Recovery from disuse osteopenia coincident to restoration of muscle strength in mdx mice

Abstract

The objective of this study was to compare the tibial structure and the strength of the tibia during muscle weakness and after recovery in mdx mice (which demonstrate X-linked muscular dystrophy and subsequent muscle regeneration) and age-matched control mice. The extent of disuse atrophy produced by muscle weakness and recovery following restoration of normal muscle strength could then be determined. The tibiae adjacent to weakened tibialis anterior muscles of 4-week-old mdx mice had significantly reduced radiographic density ( p < 0.05) and cortical thickness ( p < 0.001), and increased porosity ( p < 0.001) compared to age-matched controls, suggesting development of disuse osteopenia.
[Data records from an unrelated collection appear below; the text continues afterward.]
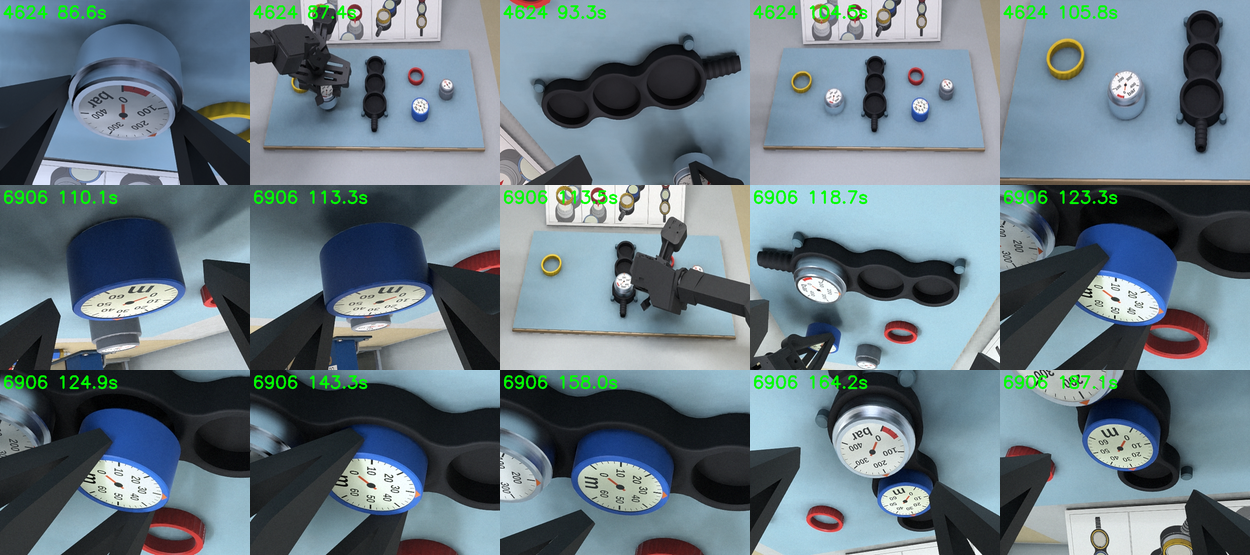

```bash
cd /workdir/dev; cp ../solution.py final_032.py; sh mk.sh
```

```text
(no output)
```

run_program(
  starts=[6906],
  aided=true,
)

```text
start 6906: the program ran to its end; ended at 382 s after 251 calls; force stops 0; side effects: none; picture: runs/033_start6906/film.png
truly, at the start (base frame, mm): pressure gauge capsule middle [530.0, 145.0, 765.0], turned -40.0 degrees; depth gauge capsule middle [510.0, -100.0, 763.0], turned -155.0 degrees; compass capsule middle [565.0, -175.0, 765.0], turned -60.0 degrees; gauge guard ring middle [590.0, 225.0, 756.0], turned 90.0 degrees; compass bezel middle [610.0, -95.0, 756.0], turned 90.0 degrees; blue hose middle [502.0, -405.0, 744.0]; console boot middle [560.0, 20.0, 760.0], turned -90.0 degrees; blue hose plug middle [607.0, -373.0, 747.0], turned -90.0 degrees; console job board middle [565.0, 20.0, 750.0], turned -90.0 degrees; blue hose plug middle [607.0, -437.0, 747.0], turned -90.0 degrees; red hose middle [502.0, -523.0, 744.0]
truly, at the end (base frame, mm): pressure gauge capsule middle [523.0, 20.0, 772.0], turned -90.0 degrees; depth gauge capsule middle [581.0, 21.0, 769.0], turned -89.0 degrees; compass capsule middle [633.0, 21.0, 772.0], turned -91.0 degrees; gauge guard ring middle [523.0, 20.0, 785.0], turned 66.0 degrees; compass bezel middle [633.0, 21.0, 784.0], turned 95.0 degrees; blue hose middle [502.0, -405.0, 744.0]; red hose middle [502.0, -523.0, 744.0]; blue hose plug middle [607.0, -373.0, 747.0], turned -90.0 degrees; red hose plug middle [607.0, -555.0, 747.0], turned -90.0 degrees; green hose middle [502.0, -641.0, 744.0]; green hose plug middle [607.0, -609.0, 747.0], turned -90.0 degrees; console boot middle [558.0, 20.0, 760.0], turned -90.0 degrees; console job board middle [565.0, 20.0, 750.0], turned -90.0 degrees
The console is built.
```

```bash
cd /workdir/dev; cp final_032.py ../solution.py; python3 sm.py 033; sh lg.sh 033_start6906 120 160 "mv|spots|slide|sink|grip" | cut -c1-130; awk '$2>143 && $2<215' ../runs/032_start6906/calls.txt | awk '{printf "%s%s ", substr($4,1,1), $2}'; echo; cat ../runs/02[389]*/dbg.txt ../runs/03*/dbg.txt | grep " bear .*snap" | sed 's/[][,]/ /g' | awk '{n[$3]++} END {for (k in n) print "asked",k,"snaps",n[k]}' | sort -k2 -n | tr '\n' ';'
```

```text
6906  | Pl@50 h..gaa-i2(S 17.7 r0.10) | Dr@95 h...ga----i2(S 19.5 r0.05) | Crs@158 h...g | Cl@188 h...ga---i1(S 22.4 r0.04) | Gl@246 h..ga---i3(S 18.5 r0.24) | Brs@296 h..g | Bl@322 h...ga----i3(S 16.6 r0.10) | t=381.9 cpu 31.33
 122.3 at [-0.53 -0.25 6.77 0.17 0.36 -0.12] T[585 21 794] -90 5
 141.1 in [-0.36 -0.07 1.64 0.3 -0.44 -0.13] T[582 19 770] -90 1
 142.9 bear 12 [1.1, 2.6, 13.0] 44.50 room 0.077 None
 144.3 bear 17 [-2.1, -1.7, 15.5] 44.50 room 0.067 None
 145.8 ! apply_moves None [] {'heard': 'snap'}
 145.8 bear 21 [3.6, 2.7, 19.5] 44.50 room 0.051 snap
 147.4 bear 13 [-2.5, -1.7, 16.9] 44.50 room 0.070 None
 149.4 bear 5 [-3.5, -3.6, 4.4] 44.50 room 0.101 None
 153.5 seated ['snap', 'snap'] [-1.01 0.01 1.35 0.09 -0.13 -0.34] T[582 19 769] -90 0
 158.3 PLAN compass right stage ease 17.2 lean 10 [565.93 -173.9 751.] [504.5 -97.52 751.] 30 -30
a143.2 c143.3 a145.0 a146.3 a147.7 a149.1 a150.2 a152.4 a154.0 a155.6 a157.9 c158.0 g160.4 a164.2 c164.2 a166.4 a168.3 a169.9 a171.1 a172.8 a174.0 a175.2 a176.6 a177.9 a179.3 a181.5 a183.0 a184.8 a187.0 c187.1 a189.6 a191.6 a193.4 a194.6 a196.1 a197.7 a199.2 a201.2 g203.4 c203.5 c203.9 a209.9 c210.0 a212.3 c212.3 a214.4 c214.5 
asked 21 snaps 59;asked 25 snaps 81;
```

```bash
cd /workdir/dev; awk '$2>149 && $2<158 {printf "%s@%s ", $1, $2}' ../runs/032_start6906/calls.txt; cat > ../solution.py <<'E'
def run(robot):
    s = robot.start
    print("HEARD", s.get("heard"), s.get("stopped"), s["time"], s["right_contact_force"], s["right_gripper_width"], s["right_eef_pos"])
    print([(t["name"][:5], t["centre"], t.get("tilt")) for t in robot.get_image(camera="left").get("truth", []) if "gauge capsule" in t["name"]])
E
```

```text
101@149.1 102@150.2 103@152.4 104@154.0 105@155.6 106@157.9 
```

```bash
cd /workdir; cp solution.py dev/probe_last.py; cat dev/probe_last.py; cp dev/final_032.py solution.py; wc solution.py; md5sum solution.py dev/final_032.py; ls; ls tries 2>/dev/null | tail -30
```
Significantly less force was required to break mdx tibiae than age-matched control tibiae ( p < 0.05). In addition, Sharpey's fiber density was reduced ( p < 0.001), suggesting a weakened attachment of the tibialis anterior muscle to bone. At 12 weeks, during the period of muscle regeneration, mdx tibial cortical thickness ( p < 0.001) and porosity ( p < 0.01) remained significantly lower, but percent calcium and Sharpey's fiber and radiographic densities were significantly greater ( p < 0.001) than in age-matched controls, suggesting that bone mineralization and muscle attachment strength had increased to above normal levels in parallel with recovery of strength by the attached muscle. By 18 weeks, mdx tibial cross-sectional area, cortical thickness, and porosity remained significantly less ( p < 0.001) than normal. Although Sharpey's fiber density was greater than in agematched controls ( p < 0.001) by 18 weeks, mdx tibial percent calcium ( p < 0.005) and Sharpey's fiber density ( p < 0.001) were significantly reduced from levels in 12-week-old mdx animals. There was significantly less deformation of the tibia prior to fracture in mdx than control tibiae at 18 weeks of age, suggesting tibial brittleness. Thus, at the site of attachment of mdx muscle to osteopenic bone, the remodelling which accompanies recovery of muscle strength is atypical, and produces an attachment of greater strength than function appears to require. These observations suggest that data are needed regarding bone mass and muscle—bone attachments in humans with disuse osteopenia, DMD, and other neuromuscular diseases.